In the second sentence, are $a_1, a_2$ the roots of the minimal polynomial in the sense that the minimal polynomial of $a_1$ over $F$ has degree two and splits as $(X - a_1)(X - a_2)$ over $M$? Same question for the $b_i$. [Also, I fixed up your formatting and tried to find a more descriptive title; admittedly, the title I've given it is slightly awkward.] –  Dylan Moreland Feb 7 '12 at 13:54
    
Actually, you didn't demand separability so the news could be worse than that, I guess. –  Dylan Moreland Feb 7 '12 at 14:30
    
An anonymous user suggested an edit to change the hypotheses to include that these are the only roots. I rejected the edit, because it changes the question and its answer, so the original poster should do such an edit. Is that ok? –  Jyrki Lahtonen Feb 8 '12 at 8:15
    
@Jyrki, I rejected that edit, too, and for the same reason. This could be one of those cases where the anonymous editor is the original poster, so I suggested the person contact a moderator if that was the case. –  Gerry Myerson Feb 8 '12 at 23:19

1 Answer 1

As Dylan points out in the comments, it is not clear whether you want $a_1,a_2$ to be the only roots of the minimal polynomial of $a_1$; likewise, $b_1,b_2$. I'll point you toward a counterexample in the case where they are not the only roots.

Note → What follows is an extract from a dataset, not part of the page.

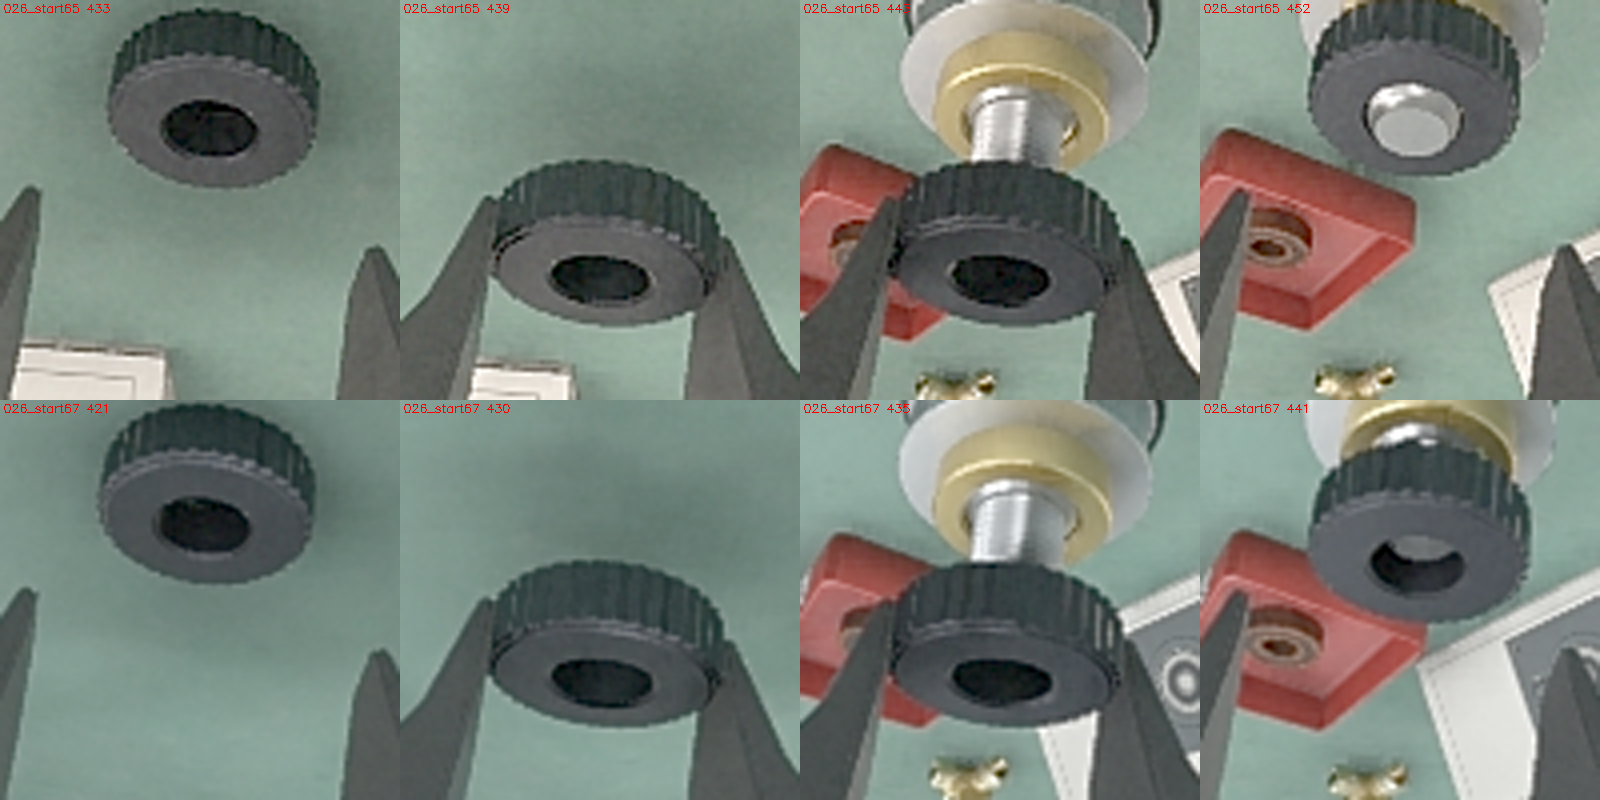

Let the first polynomial have distinct roots $a_1,a_2,a_3$ (and perhaps others), let $b_i=2a_i$ for all $i$; you won't find an automorphism that takes $a_1$ to $a_2$ and $b_1$ to $b_3$.

EDIT: in partial and elliptical response to awllower's comment, there's no automorphism taking $\sqrt2$ to $-\sqrt2$ and also taking $\root4\of2$ to $-\root4\of2$.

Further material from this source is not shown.